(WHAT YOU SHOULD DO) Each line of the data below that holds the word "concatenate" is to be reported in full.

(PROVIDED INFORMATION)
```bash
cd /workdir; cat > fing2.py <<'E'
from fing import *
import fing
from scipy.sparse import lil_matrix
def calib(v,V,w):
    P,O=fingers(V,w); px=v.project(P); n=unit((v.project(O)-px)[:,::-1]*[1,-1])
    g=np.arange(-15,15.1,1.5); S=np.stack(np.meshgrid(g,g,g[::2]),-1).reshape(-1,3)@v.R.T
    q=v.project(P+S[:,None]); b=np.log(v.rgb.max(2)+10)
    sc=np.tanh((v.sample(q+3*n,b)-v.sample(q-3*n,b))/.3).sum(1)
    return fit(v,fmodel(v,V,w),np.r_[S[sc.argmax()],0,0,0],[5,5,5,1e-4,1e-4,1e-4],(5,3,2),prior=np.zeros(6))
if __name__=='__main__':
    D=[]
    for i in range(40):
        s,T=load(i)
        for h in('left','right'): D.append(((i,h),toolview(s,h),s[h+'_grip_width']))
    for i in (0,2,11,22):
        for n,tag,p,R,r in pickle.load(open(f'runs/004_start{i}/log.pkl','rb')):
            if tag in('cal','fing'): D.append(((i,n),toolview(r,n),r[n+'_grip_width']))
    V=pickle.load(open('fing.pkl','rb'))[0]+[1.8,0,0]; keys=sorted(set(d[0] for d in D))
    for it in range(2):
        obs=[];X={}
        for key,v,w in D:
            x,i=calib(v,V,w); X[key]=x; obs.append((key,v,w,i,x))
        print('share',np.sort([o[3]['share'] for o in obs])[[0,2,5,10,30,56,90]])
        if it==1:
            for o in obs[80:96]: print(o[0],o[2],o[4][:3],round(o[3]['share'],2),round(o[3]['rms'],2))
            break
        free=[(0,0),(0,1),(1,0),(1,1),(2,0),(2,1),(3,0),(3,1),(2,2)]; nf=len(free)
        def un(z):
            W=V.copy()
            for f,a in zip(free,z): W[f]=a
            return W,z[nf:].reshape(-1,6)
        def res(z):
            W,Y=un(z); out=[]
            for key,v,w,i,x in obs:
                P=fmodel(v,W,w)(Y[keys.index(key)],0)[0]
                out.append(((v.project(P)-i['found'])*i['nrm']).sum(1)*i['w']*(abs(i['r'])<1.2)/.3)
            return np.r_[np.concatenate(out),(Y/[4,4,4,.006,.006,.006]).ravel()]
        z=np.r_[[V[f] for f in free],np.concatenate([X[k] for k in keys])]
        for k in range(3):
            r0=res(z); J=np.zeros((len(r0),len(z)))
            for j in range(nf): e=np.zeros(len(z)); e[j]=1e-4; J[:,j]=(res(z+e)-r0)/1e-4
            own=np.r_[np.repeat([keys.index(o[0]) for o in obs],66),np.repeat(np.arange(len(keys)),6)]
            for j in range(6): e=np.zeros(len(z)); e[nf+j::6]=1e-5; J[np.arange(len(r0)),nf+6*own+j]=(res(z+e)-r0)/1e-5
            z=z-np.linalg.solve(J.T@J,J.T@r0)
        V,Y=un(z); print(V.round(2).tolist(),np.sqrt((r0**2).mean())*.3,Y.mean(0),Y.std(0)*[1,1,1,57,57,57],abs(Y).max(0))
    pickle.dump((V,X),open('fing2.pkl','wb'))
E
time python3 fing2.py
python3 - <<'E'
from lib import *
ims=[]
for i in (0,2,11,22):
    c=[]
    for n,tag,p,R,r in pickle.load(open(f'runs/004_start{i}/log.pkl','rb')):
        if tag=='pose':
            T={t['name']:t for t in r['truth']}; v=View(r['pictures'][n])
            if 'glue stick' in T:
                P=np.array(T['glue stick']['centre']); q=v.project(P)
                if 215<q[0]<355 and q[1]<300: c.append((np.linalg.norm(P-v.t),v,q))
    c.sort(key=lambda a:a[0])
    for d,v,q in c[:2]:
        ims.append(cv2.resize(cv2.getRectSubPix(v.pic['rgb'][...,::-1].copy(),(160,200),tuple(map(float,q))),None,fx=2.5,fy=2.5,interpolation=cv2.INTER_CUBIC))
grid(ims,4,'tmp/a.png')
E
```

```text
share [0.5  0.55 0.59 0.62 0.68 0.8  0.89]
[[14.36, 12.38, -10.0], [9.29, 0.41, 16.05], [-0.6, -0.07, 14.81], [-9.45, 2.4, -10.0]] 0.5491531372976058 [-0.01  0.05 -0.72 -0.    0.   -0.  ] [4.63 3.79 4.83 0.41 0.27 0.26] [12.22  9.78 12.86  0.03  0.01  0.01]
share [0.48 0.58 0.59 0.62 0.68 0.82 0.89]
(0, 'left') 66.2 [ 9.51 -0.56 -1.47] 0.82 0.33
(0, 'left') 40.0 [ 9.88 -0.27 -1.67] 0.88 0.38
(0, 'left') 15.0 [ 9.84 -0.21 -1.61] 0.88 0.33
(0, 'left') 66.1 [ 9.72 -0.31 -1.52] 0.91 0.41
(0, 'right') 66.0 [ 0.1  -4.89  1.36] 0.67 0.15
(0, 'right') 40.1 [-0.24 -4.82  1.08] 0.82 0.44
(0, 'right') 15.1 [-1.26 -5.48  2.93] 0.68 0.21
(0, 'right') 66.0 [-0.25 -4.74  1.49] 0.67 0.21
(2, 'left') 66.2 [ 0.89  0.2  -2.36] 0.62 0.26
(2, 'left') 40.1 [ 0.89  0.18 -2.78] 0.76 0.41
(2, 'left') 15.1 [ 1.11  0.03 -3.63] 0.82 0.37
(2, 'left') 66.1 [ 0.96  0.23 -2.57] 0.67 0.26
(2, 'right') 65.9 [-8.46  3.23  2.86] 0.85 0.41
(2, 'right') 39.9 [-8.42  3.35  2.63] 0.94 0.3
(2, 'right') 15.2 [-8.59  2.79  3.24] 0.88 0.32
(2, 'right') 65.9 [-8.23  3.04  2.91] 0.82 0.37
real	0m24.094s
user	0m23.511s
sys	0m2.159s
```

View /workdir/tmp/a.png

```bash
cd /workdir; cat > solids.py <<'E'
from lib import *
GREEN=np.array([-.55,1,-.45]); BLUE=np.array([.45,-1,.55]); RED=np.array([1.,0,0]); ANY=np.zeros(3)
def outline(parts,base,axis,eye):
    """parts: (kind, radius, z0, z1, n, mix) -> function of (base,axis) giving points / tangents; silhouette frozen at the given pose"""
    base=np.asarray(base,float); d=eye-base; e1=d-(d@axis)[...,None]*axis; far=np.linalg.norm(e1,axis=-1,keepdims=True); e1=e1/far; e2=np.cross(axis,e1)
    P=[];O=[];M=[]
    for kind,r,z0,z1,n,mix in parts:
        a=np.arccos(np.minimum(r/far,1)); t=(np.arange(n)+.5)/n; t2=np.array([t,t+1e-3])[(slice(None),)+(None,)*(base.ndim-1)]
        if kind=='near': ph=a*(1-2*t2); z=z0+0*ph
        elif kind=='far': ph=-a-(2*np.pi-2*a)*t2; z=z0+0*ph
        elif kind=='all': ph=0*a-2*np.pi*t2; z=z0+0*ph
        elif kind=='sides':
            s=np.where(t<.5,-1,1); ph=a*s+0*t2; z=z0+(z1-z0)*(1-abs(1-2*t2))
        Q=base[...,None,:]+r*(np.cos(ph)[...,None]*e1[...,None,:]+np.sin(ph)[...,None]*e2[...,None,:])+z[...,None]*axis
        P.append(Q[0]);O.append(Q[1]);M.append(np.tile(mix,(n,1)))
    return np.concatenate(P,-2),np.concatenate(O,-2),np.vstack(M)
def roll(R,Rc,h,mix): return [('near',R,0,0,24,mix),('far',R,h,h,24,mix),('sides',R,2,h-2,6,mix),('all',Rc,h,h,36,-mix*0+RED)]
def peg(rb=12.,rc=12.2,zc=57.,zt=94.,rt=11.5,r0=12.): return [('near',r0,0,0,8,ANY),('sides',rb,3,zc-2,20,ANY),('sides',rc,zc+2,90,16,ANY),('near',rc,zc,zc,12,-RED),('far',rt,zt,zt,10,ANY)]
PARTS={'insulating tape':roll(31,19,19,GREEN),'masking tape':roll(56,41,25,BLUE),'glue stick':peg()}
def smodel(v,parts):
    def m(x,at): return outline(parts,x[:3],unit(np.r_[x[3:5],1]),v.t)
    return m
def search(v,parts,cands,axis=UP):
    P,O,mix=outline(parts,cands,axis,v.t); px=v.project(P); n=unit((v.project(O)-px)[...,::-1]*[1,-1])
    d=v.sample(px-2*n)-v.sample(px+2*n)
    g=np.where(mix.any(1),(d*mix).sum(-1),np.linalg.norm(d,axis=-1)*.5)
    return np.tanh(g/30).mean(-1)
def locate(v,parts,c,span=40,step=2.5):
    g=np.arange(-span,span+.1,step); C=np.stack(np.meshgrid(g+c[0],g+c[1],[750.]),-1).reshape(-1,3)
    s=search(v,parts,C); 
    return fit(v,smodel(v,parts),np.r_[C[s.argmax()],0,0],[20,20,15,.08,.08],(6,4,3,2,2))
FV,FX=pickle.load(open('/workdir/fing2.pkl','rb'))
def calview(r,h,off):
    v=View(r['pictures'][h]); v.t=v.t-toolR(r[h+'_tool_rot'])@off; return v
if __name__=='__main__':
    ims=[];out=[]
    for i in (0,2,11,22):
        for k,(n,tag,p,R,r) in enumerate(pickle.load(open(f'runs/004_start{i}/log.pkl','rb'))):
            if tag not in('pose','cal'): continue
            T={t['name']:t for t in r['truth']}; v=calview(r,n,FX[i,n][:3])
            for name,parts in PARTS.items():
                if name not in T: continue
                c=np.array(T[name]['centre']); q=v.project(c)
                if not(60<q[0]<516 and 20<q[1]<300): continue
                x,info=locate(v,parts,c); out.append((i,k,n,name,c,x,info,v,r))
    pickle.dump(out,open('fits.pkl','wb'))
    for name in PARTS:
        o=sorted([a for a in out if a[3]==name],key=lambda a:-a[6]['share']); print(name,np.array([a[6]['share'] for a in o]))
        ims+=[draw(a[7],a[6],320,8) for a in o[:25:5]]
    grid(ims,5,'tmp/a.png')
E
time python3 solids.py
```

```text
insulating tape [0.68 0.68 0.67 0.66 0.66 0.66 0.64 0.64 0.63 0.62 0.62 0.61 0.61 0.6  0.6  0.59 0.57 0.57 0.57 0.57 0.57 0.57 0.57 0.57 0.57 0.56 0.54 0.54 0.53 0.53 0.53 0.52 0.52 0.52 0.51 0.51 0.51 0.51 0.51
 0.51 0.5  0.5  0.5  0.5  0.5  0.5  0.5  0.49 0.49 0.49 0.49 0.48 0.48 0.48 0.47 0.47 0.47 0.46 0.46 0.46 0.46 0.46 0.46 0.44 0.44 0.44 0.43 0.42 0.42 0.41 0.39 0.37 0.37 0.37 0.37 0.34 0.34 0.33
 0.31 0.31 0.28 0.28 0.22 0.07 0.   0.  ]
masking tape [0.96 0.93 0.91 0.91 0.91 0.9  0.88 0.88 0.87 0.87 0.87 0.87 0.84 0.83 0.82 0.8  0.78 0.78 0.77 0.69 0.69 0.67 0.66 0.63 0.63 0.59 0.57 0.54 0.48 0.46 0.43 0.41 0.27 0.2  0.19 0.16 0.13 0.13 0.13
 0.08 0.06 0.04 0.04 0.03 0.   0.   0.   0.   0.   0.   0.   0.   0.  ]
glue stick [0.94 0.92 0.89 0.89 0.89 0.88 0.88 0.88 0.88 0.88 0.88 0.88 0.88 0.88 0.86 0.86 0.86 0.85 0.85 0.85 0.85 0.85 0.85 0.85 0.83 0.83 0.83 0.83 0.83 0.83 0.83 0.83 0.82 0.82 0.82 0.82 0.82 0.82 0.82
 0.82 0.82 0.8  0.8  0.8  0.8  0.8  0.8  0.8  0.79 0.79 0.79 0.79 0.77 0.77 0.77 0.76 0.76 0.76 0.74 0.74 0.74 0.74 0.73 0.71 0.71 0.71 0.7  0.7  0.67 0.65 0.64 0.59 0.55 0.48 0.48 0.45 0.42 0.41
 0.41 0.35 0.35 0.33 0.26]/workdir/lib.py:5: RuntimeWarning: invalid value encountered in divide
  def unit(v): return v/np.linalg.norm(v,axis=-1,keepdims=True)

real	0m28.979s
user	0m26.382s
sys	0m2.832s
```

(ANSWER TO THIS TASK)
            return np.r_[np.concatenate(out),(Y/[4,4,4,.006,.006,.006]).ravel()]
        z=np.r_[[V[f] for f in free],np.concatenate([X[k] for k in keys])]
    return np.concatenate(P,-2),np.concatenate(O,-2),np.vstack(M)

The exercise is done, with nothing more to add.